Despite the depth of her involvement with the union movement she had ambitions outside trade unionism, and in 1938 she let her name be put forward by the IWWU as a congress candidate for election to the senate, but this came to nothing. In that year she was appointed to the government commission on vocational organisation (1938–43). In 1943 she was elected as a Labour Party member of the Dun Laoghaire borough council; as a councillor she consistently lobbied for improved housing and was instrumental in the establishment of Dún Laoghaire’s housing council in 1949. She had refused a labour nomination in the 1918 general election, but she stood for Dublin county council and the dáil in 1944, in both cases unsuccessfully.

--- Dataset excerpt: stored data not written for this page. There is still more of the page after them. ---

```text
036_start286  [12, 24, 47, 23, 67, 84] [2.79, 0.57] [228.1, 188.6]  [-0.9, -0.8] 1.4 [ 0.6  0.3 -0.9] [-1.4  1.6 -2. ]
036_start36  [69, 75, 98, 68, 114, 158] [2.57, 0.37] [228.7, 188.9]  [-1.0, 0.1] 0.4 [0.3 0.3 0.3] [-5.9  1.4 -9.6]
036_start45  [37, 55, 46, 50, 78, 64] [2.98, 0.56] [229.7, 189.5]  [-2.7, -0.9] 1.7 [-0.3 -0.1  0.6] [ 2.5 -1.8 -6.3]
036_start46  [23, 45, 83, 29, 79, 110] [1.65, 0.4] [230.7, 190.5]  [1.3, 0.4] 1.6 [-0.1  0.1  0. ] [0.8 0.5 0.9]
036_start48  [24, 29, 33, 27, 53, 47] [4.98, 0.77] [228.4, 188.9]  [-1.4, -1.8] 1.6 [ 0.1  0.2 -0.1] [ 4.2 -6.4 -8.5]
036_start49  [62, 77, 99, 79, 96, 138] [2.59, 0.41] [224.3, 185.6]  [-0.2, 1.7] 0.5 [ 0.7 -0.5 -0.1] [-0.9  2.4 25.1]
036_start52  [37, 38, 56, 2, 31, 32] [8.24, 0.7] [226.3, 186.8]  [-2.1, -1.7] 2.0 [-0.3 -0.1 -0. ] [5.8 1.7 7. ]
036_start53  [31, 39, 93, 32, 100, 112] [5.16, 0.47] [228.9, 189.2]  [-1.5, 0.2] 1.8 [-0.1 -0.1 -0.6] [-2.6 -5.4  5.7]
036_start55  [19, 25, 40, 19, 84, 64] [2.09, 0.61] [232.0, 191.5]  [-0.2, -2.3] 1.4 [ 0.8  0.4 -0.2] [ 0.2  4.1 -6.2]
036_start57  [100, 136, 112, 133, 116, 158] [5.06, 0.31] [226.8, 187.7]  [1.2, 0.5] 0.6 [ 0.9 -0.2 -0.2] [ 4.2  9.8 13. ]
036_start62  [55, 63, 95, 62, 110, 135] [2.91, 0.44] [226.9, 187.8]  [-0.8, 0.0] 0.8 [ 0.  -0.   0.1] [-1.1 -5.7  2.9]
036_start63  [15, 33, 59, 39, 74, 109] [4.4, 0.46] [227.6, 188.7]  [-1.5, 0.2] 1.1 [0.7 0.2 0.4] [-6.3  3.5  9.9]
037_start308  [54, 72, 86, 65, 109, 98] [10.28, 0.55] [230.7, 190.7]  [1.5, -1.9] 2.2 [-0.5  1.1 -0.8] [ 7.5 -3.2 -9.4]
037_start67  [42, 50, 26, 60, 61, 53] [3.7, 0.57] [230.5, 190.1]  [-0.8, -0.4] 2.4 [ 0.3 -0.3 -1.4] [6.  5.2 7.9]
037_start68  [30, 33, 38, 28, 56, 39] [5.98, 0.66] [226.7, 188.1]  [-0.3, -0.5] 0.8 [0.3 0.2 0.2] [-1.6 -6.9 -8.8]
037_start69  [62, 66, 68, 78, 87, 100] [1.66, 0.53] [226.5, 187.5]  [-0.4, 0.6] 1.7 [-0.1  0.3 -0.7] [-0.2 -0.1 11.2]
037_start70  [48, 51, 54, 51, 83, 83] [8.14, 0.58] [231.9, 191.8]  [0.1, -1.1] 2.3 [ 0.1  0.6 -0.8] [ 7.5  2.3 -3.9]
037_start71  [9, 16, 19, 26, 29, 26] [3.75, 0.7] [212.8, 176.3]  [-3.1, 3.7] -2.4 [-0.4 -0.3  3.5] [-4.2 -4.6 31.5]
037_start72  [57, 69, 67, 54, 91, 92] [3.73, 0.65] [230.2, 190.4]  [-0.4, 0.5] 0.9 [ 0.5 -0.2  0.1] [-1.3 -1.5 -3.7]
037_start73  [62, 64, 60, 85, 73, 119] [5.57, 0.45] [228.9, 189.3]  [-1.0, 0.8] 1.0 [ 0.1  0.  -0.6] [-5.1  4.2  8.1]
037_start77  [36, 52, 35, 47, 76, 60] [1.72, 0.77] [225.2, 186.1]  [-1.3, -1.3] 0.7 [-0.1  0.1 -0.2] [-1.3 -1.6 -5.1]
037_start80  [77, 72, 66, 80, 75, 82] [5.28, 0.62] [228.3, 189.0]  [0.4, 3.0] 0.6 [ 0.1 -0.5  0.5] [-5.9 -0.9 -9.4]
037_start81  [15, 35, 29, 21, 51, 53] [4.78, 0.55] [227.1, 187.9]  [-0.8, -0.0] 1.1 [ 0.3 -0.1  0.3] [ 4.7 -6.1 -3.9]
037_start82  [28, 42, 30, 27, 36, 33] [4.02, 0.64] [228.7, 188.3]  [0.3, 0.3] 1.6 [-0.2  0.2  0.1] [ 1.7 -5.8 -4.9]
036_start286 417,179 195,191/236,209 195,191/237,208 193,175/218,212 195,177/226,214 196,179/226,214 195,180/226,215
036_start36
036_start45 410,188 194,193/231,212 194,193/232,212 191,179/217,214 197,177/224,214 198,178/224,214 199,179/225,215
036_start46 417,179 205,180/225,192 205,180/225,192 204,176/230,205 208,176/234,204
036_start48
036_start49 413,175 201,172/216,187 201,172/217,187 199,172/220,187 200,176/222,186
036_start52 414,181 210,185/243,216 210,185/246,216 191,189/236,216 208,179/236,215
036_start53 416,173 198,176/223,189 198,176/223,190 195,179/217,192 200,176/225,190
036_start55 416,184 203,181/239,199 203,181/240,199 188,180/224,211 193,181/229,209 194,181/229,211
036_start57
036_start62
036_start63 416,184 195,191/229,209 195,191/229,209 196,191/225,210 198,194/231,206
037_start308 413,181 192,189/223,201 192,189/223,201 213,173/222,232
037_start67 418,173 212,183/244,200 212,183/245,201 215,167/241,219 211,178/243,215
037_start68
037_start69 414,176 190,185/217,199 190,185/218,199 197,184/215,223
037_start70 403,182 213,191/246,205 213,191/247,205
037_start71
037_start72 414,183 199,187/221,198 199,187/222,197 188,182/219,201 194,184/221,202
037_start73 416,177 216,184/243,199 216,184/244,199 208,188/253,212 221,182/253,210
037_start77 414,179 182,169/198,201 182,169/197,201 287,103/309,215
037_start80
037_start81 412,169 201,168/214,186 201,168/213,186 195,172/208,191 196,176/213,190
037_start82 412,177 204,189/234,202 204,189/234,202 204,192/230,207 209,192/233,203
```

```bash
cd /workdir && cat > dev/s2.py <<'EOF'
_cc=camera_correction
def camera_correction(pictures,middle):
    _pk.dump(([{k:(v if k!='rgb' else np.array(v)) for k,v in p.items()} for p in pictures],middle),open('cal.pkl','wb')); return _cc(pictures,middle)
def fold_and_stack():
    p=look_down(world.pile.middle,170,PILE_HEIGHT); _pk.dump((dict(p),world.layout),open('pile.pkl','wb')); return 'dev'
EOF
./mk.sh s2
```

She was the only Labour Party member to criticise the party’s support for the Fianna Fáil minority government of 1932, arguing that it is ‘never right or wise to co-operate with another party with fundamentally different principles’. As an elected member of the Labour Party executive she represented Ireland at the International Labour Organization in Europe. She was also a representative at the League of Nations.
Throughout her public career Bennett consistently condemned colonialism, fascism, and armaments expenditure. She is possibly best remembered for her leadership in the laundry workers’ strike of 1945, during which IWWU members successfully fought for a fortnight’s paid holiday. Her management of the IWWU, which lasted until 1955, was marked by determination and diplomacy, though she often used threatened resignations as a means of controlling her colleagues. She died, unmarried, 25 November 1956 in Killiney, Co. Dublin.